Tom Huizenga

Tom Huizenga is a music producer, reporter and blogger for NPR Music. He hosts NPR's classical music blog Deceptive Cadence.

A regular contributor of stories about classical music on NPR's news programs, Huizenga regularly introduces intriguing new classical CDs to listeners on the weekend version of All Things Considered. He contributes to NPR Music's "Song of the Day."

During his time at NPR, Huizenga spent seven years as a producer, writer and editor for NPR's Peabody Award-winning daily classical music magazine Performance Today, and for the programs SymphonyCast and World of Opera. He produced the live broadcast of Gershwin's Porgy & Bess from Washington National Opera at the Kennedy Center, concerts from NPR's Studio 4A and performances on the road at Summerfest La Jolla, the Gilmore International Keyboard Festival and New York's Le Poisson Rouge.

Huizenga's radio career began at the University of Michigan, where he graduated in 1986. During his four year tenure, he regularly hosted several radio programs (opera, jazz, free-form, experimental radio) at Ann Arbor's WCBN. As a student in the Enthnomusicology department, Huizenga studied and performed traditional court music from Indonesia.
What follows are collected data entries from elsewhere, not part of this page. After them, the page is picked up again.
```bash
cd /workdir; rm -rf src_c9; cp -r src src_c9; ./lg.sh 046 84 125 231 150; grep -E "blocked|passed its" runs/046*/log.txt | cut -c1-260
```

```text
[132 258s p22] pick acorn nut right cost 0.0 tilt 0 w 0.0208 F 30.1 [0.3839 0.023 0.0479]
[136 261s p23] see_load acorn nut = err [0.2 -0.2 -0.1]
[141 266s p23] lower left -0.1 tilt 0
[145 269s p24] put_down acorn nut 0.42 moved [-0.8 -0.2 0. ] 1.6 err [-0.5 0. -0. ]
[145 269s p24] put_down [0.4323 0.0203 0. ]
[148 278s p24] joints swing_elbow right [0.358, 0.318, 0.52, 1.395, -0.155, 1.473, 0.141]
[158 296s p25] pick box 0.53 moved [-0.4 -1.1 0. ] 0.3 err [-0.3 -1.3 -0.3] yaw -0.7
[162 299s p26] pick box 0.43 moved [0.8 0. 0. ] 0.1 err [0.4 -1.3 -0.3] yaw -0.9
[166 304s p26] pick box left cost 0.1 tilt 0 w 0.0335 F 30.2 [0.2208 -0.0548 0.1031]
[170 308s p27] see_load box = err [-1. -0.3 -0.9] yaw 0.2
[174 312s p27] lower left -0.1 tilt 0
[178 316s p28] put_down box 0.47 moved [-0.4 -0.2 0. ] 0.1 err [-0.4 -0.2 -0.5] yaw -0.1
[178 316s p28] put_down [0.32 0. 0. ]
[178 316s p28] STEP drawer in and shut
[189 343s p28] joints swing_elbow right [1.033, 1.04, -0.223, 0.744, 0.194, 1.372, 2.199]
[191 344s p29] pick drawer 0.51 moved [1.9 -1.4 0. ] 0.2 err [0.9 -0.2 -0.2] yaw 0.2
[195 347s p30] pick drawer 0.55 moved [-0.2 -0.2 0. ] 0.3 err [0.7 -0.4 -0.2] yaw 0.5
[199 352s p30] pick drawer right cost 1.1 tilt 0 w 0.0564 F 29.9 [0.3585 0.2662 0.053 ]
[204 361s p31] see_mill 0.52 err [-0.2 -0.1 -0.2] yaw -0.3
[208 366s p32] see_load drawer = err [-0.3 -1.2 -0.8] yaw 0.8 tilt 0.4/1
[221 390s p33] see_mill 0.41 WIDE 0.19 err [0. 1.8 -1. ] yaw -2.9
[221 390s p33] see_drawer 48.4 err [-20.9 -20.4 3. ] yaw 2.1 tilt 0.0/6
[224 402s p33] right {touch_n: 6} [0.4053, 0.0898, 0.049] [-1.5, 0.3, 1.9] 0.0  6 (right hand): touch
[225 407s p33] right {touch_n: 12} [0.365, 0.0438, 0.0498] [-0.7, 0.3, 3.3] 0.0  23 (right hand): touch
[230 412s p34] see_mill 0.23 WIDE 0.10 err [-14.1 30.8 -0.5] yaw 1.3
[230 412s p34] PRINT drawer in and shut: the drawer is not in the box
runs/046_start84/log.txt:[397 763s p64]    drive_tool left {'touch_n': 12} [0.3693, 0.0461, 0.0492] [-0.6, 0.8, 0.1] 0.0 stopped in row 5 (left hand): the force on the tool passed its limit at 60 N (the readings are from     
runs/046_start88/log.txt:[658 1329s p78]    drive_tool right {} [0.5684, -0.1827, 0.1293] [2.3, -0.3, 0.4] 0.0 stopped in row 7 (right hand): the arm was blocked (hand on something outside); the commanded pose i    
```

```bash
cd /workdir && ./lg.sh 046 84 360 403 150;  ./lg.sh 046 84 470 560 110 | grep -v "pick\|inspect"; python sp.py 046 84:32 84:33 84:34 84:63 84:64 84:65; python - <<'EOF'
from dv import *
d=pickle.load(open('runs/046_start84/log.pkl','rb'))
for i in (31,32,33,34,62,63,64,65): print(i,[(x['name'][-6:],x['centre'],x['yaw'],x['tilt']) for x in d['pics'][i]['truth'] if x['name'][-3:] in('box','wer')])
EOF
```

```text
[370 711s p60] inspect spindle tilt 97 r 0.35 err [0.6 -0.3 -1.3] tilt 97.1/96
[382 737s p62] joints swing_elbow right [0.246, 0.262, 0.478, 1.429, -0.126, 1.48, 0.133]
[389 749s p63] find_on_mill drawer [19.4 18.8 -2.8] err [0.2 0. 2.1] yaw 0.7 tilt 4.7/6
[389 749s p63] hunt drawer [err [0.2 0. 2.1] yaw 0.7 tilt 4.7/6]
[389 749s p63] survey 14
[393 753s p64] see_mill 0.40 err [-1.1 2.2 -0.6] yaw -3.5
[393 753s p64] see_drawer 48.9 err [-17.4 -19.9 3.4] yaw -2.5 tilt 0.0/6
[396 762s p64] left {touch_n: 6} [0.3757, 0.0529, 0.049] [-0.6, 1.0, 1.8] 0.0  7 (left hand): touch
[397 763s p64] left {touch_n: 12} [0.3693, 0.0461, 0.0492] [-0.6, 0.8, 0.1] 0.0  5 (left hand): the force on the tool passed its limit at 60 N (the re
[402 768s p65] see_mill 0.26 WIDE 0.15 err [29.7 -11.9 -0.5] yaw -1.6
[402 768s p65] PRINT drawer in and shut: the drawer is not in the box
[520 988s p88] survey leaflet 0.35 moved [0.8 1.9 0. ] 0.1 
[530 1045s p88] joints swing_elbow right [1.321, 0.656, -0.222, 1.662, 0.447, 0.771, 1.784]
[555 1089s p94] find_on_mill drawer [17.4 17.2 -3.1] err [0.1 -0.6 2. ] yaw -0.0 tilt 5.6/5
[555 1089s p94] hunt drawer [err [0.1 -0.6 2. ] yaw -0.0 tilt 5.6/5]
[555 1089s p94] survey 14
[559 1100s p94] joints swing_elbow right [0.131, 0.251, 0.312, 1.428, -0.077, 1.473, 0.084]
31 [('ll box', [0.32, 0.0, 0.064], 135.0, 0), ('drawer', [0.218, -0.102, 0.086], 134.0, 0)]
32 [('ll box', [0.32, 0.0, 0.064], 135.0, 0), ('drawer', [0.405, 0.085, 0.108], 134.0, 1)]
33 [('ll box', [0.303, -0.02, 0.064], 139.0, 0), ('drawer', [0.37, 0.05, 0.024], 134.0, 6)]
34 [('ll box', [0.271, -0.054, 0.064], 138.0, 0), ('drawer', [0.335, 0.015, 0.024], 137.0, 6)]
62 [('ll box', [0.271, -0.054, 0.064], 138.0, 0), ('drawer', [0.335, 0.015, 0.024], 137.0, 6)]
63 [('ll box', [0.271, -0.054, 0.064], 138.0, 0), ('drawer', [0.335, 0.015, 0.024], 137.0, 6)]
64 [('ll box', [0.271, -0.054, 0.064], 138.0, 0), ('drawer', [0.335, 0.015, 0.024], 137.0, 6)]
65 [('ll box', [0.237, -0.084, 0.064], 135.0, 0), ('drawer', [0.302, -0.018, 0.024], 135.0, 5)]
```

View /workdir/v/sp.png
He also studied English Literature and voice, while writing for the university's newspaper.

After college Huizenga took his love of music and broadcasting to New Mexico, where he served as music director for NPR member station KRWG, in Las Cruces, and taught radio production at New Mexico State University.

Huizenga lives in Takoma Park, MD, with his wife Valeska Hilbig, a public affairs director at the Smithsonian. In his spare time he writes about music for the Washington Post, overloads on concerts and movies and swings a tennis racket wildly on many local courts.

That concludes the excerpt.